В этот день он до самой ночи улыбался и насвистывал, пока не наступила пора ложиться спать. Мать спрашивала его о причинах такого настроения, но он утаил эту историю, оставил её для себя и не поддался ни на какие уговоры.
В постели он долго не мог уснуть. Его лоб пламенел от душевного подъёма, а когда наступила темнота, у него не было обычного страха перед ночными чудовищами.
Где-то около десяти часов вечера он проснулся от криков, доносившихся из ванной. Он прошмыгнул туда. Дверь в ванную была приоткрыта.
Его сестра, голая, стояла в ванне. Мать и отец стегали её ремнями Насколько он смог понять из их криков, они обвиняли ее, семнадцатилетнюю, в том что она встречалась с мужчиной.

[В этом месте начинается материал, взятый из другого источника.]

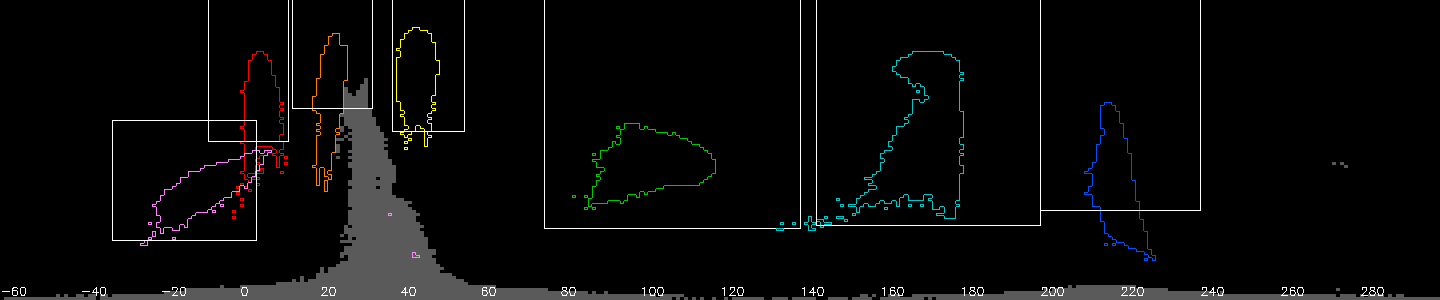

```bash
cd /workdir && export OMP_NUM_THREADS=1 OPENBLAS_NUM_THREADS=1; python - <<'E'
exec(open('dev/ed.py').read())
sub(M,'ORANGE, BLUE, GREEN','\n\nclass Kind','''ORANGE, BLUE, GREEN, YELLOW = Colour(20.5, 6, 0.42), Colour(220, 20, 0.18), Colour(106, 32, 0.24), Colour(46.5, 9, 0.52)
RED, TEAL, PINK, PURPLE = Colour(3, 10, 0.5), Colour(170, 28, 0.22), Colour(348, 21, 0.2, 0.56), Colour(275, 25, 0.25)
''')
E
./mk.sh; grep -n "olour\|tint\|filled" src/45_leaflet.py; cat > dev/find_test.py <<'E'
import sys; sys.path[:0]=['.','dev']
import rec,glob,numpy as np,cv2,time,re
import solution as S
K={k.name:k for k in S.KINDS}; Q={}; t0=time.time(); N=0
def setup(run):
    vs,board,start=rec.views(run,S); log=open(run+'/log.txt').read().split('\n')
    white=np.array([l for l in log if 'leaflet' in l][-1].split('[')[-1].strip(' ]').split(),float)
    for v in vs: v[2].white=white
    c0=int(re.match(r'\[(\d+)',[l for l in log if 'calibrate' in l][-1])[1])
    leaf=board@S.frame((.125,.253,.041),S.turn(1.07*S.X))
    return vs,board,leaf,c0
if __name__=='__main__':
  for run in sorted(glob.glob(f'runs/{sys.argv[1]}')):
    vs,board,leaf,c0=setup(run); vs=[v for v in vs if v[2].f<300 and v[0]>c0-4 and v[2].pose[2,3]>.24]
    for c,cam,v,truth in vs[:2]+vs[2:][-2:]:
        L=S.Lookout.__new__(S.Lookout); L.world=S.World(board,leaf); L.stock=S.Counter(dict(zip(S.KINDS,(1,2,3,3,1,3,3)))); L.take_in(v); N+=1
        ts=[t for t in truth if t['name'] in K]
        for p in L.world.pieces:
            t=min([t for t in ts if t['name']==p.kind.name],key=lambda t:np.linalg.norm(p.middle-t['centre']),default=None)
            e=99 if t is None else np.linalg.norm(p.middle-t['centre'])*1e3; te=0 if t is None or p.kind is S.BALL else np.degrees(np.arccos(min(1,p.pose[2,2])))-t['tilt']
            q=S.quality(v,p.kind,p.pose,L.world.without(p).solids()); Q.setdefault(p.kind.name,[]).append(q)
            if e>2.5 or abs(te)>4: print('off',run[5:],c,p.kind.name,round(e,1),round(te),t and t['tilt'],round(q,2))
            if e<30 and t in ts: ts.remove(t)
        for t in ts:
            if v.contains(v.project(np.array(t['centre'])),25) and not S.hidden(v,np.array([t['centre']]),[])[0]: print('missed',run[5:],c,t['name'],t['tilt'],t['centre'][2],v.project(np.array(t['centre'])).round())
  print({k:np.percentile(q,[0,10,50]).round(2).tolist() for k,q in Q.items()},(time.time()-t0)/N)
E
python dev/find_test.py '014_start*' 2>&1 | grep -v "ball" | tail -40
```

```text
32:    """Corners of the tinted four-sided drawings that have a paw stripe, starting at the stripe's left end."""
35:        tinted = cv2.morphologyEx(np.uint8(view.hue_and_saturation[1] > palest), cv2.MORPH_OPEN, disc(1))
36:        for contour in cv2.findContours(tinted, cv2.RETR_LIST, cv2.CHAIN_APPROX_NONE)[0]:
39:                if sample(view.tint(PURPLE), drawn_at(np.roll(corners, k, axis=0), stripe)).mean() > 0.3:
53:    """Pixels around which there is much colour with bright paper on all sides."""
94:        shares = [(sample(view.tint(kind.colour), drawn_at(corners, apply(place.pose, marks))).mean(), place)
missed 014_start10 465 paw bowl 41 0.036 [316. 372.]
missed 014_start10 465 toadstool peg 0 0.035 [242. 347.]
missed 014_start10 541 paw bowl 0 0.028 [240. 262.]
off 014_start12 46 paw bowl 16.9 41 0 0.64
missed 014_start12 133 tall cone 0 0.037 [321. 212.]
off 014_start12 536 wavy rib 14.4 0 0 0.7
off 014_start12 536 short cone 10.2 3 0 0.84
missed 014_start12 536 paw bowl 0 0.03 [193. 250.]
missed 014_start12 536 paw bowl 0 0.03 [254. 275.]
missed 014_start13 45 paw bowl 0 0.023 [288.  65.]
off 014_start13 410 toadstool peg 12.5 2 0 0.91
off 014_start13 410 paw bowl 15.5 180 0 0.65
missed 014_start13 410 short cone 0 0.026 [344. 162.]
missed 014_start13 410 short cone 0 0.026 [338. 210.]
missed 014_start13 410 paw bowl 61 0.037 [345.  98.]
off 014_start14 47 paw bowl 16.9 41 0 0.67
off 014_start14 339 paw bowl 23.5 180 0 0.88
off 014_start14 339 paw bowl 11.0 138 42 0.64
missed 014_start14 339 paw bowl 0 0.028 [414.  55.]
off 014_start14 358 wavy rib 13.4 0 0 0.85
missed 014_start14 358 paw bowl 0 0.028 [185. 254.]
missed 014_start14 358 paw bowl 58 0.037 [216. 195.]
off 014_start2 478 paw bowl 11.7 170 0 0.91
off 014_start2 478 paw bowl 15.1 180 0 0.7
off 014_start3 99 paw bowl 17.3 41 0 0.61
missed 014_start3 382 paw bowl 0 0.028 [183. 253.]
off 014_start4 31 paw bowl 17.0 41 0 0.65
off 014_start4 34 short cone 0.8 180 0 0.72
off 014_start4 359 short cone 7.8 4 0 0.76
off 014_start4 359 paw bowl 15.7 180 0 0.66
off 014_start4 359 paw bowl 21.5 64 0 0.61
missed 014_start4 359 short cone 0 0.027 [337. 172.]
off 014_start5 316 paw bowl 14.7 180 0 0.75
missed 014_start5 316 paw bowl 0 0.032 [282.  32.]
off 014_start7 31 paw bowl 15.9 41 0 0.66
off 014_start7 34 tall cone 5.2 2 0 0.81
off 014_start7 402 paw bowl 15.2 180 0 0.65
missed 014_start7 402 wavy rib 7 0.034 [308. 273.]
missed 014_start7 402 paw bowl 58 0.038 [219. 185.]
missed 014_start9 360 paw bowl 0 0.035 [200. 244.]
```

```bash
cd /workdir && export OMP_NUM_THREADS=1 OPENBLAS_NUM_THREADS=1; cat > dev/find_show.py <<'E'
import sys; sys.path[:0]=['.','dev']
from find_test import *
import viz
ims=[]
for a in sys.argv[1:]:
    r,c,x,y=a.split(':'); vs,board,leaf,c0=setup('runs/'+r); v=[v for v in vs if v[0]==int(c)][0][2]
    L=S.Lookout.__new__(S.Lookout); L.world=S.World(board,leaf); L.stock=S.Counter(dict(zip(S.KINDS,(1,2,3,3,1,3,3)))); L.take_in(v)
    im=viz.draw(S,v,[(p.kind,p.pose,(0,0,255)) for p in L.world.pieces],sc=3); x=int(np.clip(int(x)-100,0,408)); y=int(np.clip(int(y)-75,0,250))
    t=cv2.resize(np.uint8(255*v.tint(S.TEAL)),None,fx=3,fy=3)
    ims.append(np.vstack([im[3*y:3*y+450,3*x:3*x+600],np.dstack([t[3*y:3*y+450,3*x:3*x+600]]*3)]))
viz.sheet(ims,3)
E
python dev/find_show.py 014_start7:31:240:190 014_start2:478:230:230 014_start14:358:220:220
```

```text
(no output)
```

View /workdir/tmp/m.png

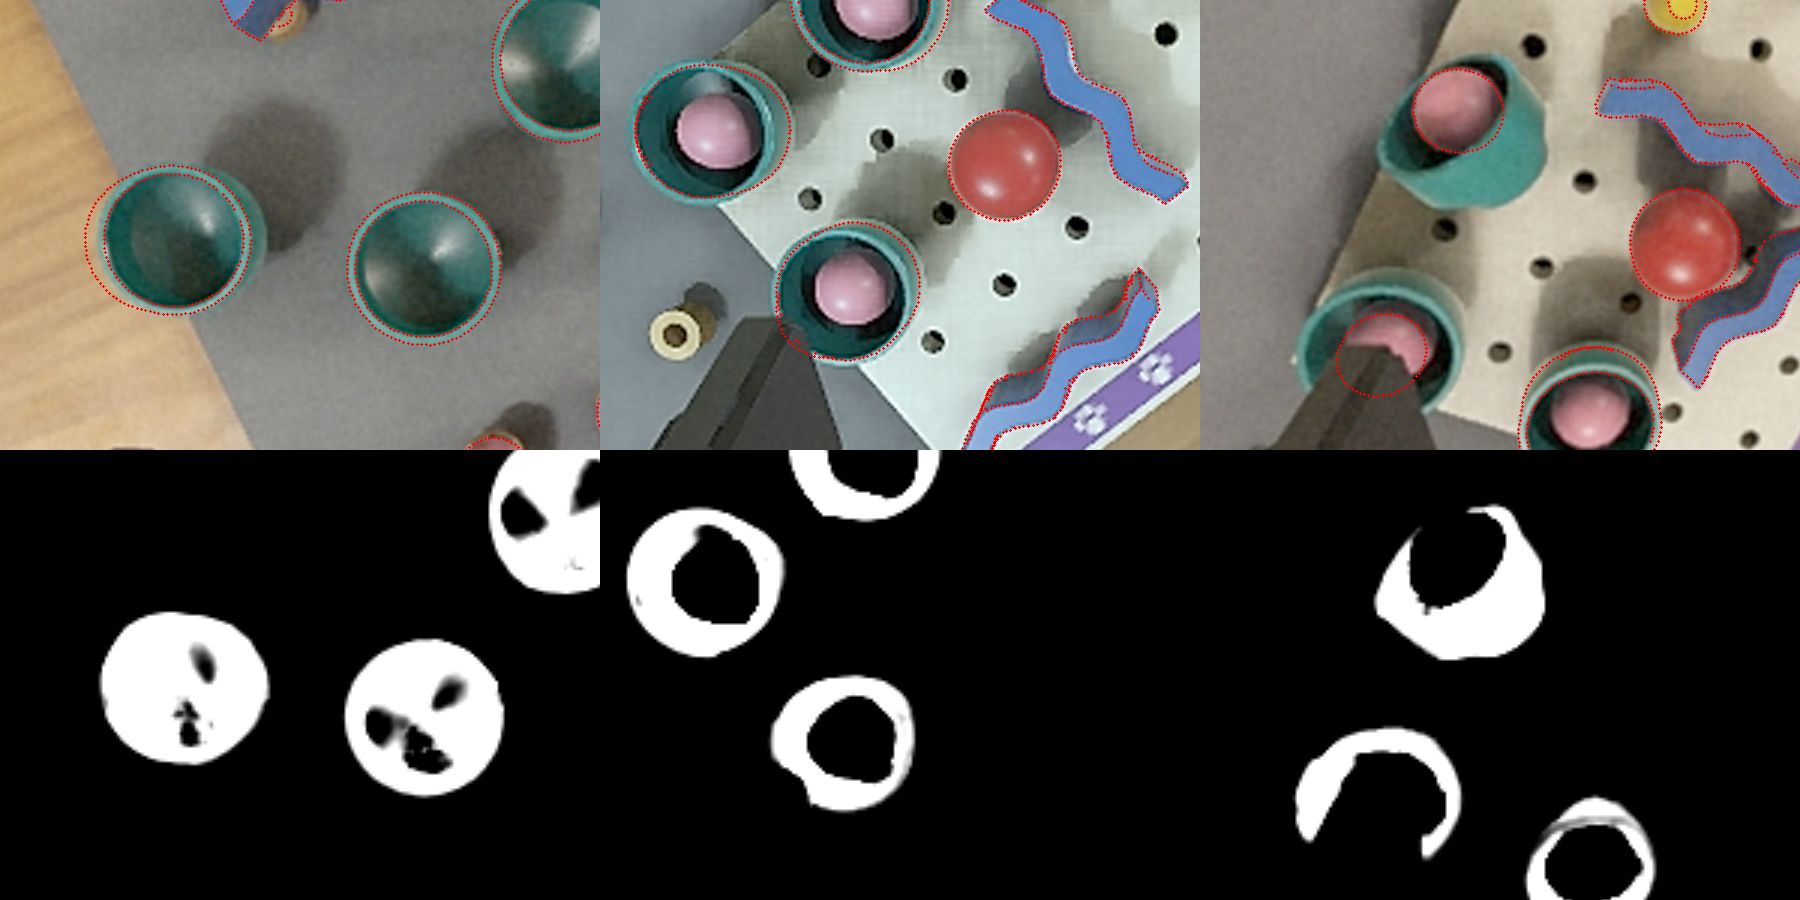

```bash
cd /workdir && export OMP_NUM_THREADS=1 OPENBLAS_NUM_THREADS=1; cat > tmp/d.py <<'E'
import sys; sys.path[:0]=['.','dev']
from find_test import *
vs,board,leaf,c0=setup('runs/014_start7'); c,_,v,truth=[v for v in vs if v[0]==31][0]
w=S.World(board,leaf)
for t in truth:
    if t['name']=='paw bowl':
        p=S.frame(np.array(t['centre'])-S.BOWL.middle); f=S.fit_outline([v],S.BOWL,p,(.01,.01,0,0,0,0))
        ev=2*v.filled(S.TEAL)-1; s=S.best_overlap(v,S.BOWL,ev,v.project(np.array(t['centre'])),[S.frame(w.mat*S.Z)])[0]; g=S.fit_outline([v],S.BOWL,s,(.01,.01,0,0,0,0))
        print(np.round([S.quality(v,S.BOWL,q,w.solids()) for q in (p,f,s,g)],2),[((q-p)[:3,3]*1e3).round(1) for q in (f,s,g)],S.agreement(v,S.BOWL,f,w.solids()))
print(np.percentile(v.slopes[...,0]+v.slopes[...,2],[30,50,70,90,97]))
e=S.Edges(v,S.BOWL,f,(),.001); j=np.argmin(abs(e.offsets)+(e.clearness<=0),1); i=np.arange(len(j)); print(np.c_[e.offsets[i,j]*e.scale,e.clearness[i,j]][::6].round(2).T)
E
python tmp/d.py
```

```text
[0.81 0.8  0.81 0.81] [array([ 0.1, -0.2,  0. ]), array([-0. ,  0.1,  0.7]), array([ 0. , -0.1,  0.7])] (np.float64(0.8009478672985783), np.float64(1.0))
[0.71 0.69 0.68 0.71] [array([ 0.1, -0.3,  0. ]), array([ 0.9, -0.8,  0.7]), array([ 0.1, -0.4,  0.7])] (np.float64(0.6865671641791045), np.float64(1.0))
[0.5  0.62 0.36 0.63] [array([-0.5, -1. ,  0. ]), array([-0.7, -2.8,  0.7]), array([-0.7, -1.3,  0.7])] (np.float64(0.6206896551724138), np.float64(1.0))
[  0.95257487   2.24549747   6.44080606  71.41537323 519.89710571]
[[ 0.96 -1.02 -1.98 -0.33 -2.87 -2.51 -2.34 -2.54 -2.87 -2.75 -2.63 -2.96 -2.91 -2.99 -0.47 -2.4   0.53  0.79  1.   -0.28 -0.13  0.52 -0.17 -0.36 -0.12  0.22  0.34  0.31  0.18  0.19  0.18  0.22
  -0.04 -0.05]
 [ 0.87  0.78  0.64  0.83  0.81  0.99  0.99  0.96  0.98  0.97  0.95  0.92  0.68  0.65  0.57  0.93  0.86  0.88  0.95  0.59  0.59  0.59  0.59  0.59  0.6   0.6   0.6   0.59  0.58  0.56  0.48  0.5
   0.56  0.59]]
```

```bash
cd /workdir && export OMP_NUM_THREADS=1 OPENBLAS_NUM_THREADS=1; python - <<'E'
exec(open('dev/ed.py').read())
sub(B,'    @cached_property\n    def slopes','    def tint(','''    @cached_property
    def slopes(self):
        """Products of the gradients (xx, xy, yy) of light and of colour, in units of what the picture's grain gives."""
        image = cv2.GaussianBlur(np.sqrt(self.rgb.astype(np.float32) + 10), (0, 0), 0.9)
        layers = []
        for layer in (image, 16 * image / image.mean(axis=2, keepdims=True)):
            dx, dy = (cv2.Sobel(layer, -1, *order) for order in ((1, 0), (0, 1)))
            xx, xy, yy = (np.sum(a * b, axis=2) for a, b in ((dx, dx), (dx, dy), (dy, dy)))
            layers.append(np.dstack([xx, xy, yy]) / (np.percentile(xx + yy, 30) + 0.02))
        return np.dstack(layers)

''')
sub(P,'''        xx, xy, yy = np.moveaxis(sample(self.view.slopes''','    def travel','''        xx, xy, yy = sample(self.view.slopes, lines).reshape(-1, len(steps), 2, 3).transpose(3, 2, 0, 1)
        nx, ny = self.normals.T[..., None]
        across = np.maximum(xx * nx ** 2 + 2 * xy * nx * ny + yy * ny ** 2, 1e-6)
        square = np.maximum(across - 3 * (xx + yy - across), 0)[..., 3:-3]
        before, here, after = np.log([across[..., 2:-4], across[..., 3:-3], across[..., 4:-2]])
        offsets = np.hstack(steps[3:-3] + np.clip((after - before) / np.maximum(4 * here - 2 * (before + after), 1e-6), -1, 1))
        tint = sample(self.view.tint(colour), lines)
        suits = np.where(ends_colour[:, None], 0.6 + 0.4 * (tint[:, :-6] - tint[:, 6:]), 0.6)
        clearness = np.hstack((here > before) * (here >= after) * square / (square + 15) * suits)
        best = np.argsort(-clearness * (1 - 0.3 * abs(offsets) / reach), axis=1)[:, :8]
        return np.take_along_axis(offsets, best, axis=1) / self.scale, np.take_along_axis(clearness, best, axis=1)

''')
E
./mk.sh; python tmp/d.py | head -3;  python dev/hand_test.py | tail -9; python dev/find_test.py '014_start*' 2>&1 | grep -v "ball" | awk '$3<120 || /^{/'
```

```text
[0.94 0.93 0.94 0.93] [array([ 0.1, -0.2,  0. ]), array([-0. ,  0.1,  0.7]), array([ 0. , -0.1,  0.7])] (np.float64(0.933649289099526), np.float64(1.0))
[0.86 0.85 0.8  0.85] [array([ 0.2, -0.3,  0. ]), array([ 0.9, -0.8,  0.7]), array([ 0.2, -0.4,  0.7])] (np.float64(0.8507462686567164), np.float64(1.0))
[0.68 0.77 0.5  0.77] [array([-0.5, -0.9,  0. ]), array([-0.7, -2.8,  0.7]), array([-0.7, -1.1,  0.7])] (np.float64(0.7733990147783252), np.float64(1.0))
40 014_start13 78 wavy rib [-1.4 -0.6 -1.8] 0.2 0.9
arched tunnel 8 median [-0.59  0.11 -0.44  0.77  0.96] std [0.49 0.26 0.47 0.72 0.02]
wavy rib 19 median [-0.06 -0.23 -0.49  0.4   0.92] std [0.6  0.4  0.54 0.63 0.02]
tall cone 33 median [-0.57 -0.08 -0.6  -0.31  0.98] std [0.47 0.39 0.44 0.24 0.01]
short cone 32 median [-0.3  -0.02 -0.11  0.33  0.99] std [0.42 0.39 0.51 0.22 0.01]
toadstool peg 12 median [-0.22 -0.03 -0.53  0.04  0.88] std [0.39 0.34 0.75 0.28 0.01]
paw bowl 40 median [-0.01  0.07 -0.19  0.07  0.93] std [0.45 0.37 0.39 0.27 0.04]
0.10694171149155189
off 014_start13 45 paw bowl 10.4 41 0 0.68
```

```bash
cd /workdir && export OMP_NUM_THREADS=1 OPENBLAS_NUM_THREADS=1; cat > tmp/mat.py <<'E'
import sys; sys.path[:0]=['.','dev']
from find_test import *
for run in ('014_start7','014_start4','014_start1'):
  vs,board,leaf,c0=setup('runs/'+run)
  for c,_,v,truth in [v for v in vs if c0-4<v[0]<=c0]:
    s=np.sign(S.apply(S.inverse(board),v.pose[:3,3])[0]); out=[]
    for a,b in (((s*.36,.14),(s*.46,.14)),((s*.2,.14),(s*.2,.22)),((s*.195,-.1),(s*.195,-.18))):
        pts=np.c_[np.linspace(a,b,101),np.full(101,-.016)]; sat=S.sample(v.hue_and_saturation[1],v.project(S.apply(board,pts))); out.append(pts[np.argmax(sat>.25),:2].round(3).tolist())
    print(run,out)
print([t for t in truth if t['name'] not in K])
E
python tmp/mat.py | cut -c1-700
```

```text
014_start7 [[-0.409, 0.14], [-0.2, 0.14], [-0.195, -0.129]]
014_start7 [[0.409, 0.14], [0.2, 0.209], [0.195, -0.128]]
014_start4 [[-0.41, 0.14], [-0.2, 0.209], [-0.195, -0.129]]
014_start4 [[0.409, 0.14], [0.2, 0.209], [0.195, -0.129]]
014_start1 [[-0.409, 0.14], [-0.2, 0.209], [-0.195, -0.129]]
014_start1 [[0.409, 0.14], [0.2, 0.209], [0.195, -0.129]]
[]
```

Крики сестры усиленные резонатором — чугунной ванной наверняка разносились по всем этажам Но это, казалось, не мешало родителям. Они продолжали её стегать. И остановились только тогда когда напольные часы в прихожей пробили десять. Наступил час неотъемлемого права жильцов многоэтажного дома на покой. В соседней квартире жили такие суки, что сразу же начинали колотить в стены, если после десяти ещё был какой — то шум.
Мальчик проскользнул назад в свою кровать.
Он был не особенно расстроен из-за сестры. В конце концов, она уже подписала договор и через полгода начинала учёбу — далеко, в Гармише. Счастливица! Скоро уедет.